Jesús Aguirre avait besoin d’avoir García Hortelano à ses côtés pour se protéger de sa propre fiction, qui n’était que le reflet de nombreux miroirs contre le naturel massif de García Hortelano qui, en revanche, contrastait avec la figure physique de Juan Benet. , un autre être présent là-bas. Celui-ci était grand et maigre, il semblait tout savoir et il n’arrêterait pas de parler jusqu’à ce qu’il vous le prouve ; l’autre était pragmatique, réaliste, avec des réponses surprenantes.
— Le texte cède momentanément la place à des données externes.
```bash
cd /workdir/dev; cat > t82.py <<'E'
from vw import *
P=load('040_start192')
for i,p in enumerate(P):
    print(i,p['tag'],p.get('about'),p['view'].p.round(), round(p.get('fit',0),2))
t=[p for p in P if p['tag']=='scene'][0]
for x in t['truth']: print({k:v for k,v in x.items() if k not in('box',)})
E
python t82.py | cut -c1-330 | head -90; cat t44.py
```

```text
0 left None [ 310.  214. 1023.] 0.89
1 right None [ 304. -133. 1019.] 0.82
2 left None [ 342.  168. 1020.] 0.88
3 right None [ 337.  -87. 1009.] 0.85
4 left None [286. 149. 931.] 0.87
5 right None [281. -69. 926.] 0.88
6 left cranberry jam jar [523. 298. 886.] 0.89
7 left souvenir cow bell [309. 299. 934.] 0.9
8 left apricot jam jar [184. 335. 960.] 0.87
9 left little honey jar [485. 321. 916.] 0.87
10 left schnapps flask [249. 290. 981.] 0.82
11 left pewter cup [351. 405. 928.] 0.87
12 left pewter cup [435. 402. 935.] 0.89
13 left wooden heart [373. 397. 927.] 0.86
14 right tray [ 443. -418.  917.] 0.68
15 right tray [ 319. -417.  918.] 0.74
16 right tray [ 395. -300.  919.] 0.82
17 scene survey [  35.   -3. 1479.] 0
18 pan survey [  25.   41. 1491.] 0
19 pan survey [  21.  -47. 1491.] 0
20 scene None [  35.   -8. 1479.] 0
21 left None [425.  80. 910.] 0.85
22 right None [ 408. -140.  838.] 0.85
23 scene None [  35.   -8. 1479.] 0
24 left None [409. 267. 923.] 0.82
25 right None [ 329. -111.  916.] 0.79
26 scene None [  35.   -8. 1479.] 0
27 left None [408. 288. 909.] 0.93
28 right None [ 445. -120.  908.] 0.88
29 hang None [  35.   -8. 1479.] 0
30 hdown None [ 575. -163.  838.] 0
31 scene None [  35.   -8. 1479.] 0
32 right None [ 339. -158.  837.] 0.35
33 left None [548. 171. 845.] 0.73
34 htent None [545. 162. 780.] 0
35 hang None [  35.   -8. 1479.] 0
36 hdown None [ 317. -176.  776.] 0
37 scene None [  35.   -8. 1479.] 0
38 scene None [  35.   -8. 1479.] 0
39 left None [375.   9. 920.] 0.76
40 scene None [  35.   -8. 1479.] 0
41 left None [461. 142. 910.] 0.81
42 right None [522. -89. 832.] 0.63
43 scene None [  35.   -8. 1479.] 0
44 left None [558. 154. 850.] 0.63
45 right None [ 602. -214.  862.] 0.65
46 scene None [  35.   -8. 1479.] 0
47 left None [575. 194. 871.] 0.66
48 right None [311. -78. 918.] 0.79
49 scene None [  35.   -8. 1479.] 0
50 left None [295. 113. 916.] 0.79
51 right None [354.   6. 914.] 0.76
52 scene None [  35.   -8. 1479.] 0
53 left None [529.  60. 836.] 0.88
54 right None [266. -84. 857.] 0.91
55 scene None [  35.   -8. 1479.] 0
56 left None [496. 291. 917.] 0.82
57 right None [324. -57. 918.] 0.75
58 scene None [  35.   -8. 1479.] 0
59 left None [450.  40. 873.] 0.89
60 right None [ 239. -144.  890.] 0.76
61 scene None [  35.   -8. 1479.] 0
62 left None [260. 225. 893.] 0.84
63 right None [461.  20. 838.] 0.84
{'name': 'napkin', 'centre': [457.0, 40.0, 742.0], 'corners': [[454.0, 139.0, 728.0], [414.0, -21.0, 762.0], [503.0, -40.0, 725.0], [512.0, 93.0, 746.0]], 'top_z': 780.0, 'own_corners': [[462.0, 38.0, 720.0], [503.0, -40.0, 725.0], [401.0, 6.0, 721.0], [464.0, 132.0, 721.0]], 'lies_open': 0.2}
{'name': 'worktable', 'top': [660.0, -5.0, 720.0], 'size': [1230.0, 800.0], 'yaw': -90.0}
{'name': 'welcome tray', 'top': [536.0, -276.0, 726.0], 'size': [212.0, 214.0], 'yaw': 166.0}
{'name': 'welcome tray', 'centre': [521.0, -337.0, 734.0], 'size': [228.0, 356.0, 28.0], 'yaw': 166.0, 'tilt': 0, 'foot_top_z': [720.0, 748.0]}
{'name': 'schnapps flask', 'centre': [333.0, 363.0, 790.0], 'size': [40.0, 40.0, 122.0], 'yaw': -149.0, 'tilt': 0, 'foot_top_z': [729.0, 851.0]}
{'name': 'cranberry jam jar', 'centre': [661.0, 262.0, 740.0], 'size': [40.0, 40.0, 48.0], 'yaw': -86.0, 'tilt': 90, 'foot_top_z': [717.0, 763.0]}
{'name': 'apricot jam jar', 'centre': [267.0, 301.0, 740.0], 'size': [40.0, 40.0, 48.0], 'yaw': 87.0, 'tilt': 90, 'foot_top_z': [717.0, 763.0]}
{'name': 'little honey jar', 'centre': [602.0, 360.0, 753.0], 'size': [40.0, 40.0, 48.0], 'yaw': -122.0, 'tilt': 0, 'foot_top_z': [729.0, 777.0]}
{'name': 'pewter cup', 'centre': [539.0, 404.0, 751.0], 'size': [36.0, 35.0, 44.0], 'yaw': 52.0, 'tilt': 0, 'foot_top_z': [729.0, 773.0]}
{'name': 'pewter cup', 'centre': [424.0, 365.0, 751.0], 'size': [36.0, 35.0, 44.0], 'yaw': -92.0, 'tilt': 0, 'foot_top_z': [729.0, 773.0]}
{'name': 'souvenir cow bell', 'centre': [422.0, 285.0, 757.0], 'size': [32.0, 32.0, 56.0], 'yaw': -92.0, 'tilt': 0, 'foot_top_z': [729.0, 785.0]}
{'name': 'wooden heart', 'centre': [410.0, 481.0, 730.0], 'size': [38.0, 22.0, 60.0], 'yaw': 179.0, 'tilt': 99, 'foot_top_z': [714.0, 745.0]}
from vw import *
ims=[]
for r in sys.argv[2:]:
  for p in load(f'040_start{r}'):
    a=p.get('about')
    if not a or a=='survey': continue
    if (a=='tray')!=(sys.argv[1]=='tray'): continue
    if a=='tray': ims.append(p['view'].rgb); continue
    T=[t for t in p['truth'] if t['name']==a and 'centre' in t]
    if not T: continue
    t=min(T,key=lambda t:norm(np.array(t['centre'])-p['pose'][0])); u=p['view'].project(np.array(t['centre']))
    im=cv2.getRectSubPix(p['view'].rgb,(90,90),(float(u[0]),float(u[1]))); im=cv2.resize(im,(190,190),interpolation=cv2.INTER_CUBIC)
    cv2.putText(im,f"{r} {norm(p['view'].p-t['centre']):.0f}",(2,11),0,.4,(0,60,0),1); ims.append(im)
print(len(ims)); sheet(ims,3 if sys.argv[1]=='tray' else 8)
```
Benet a plaisanté: “Dans les romans d’Hortelano, les personnages se douchent toujours, ils transpirent généralement beaucoup au bord d’une piscine avec un gin tonic à la main et ils utilisent beaucoup de serviettes.” Hortelano répondit : « Et dans vos romans, cher Benet, vous me forcez à escalader le mur nord avec une montée dure et sans fin et quand vous atteignez le sommet vous découvrez qu’il y avait une route derrière pour monter en voiture et qu’il y a “un pèlerinage, tout le monde mange des empanadas de poulpe et de lamproie.” Un écrivain passe à la postérité lorsqu’il devient source d’anecdotes et qu’on ne se souvient plus de ses livres, mais plutôt de quelques réponses et phrases chanceuses. Étaient-ils vraiment amis ? Ils étaient nécessaires. Seul le naturel de García Hortelano a fonctionné comme un miroir pour que Benet et Jesús Aguirre soient réels.